View Clint Searl's profile

Clint Searl

1533 posts in 1785 days

#6 posted 09-03-2014 04:10 PM

A waterborne poly or lacquer or solvent CAB lacquer.

-- Clint Searl....Ya can no more do what ya don't know how than ya can git back from where ya ain't been

View Dark_Lightning's profile


2620 posts in 2533 days

#7 posted 09-08-2014 08:22 PM

My neighbor used an automotive lacquer clear coat on some of his projects. Look nice and shiny. It can be purchased as gloss or satin. I like the yellow that nitrocellulose lacquer turns to with age, myself.

-- Random Orbital Nailer

View bob101's profile


283 posts in 2874 days

#8 posted 09-20-2014 12:47 PM

I build with birch alot and for the last couple of years I have been using acrylic water based clear coats and have no yellowing at all ! goes on milky looking but dries crystal clear, I have it applied on a birch cabinet humidor, and another on black ash in my projects page if you want to look.

-- rob, ont,canada

View OSU55's profile


1039 posts in 1413 days

#9 posted 09-21-2014 01:14 AM

Target Coatings has several waterborne coatings that may meet your needs.

View firefighterontheside's profile


13106 posts in 1280 days

#10 posted 09-21-2014 01:23 AM

I’ll vote for waterborne product and specifically polycrylic. It will look darker at first, don’t be alarmed. Once the water dries up, it will be clear and not yellow.

-- Bill M. "People change, walnut doesn't" by Gene.

View Loren's profile


8174 posts in 3071 days

#11 posted 09-21-2014 02:13 AM

Paste wax or soap flakes (used in Danish furniture) cause
little color shift. These finishes are unimpressive in some
ways but it really depends on how the furniture piece
will be used and maintained. James Krenov used wax
alone sometimes to retain pale colors.

If you don’t have kids running around touching the
furniture and you aren’t setting drinks on it wax
can hold up pretty well. It deflects glancing blows
so waxing a piece can help prevent surface damage
and things like vacuum cleaner bump marks.

Waterbased poly is pretty “white” on pale woods. Wax
is nearly invisible except it can be buffed up to a
sheen. Some wood turners use wax buffed out on
things like turned burls and the sheen is real even and
deep if buffed well. You’ll find paste wax a useful top
coat for protecting finishes and maintaining tools so you
may as well get a can and do a test.

View woodworker33's profile


22 posts in 961 days

#12 posted 09-27-2014 12:04 AM

Loren, do you have a paste wax you would recommend on unfinished birch wood? I have used Bri-Wax (natural) but it made the wood somewhat blotchy.

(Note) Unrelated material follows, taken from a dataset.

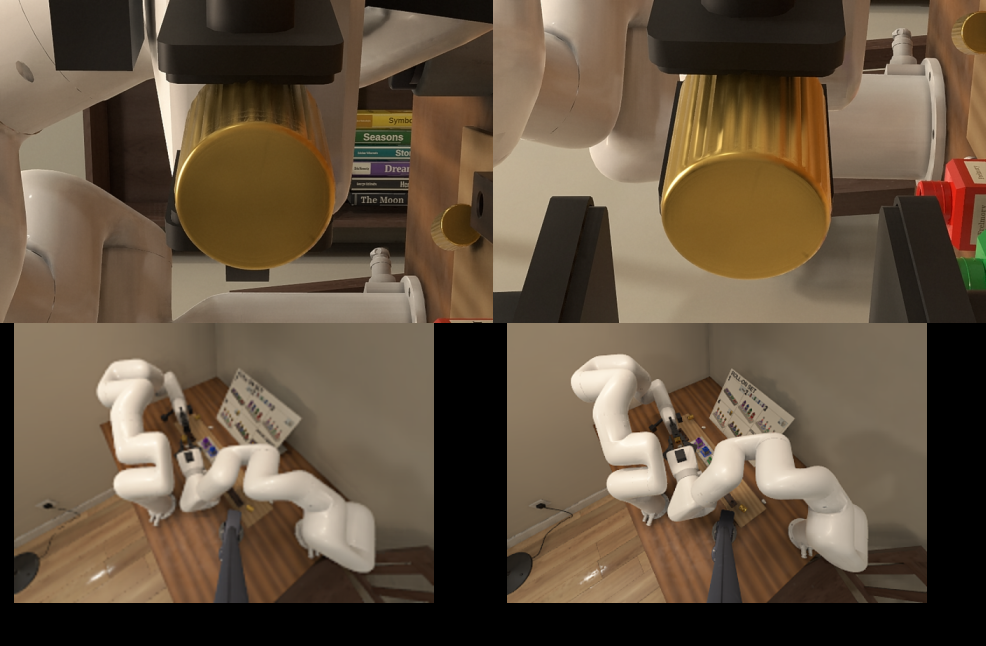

I tried the water based poly (Varathane) and it raised the grain quite a bit. Even with light and fine sanding, the polyurethaned surface became rough. I can feel the grain and every little pore. It was smoother to the touch with the piece was unfinished.

View OSU55's profile


1039 posts in 1413 days

#13 posted 09-27-2014 01:19 PM

If the piece needs any durability a wax will not provide it. While the 1st coat of waterborne finish will raise the grain, sand it smooth. Since you have no color on the wood you could use 220 if it is really rough, you don’t have to worry about sanding through. Additional coats will smooth it right up and provide a durable finish. It’s possible the finish was put on too thick and not allowed to dry long enough before sanding. If you want a fully filled finish a lot of coats will be required, with sanding back in between, or you could try some of the clear filler products.